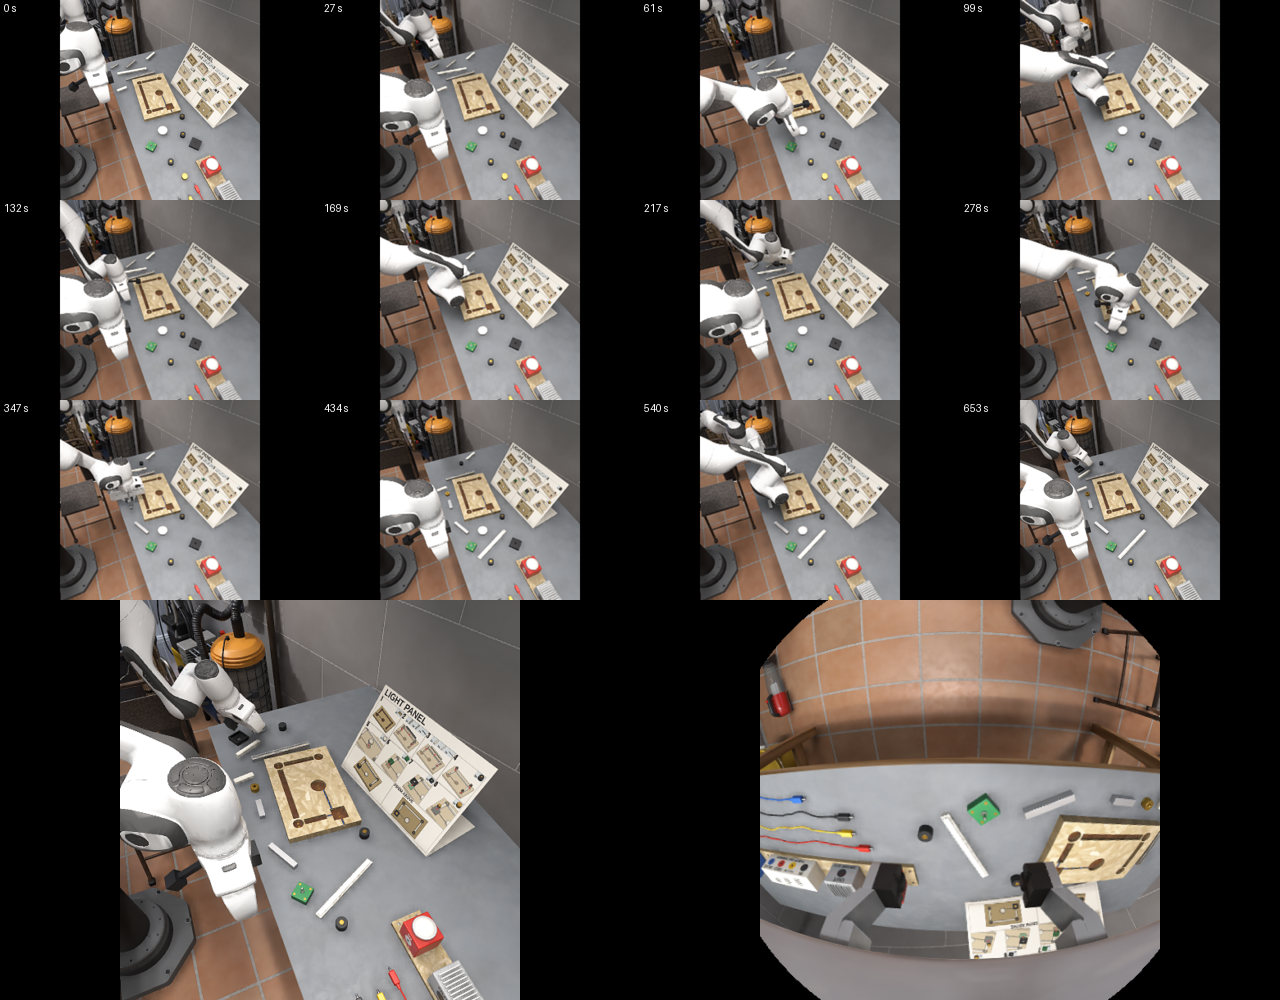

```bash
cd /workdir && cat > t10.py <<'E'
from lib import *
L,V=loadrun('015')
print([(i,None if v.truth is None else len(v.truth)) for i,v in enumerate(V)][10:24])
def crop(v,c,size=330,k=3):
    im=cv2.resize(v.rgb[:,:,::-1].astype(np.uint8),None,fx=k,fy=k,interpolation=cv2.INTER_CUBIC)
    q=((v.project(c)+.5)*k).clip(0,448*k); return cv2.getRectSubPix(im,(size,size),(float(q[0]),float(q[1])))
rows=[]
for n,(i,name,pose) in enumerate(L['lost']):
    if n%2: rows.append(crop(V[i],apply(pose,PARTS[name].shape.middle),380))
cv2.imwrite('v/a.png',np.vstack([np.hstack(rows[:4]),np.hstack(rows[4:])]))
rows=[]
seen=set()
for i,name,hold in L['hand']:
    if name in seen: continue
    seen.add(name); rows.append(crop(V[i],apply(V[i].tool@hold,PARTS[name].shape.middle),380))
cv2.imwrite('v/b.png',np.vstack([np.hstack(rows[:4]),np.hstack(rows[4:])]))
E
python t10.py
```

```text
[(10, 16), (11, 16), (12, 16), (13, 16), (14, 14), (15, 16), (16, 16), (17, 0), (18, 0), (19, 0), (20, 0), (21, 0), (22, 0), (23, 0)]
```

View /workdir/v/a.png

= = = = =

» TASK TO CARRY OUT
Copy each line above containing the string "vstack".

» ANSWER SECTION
cv2.imwrite('v/a.png',np.vstack([np.hstack(rows[:4]),np.hstack(rows[4:])]))
cv2.imwrite('v/b.png',np.vstack([np.hstack(rows[:4]),np.hstack(rows[4:])]))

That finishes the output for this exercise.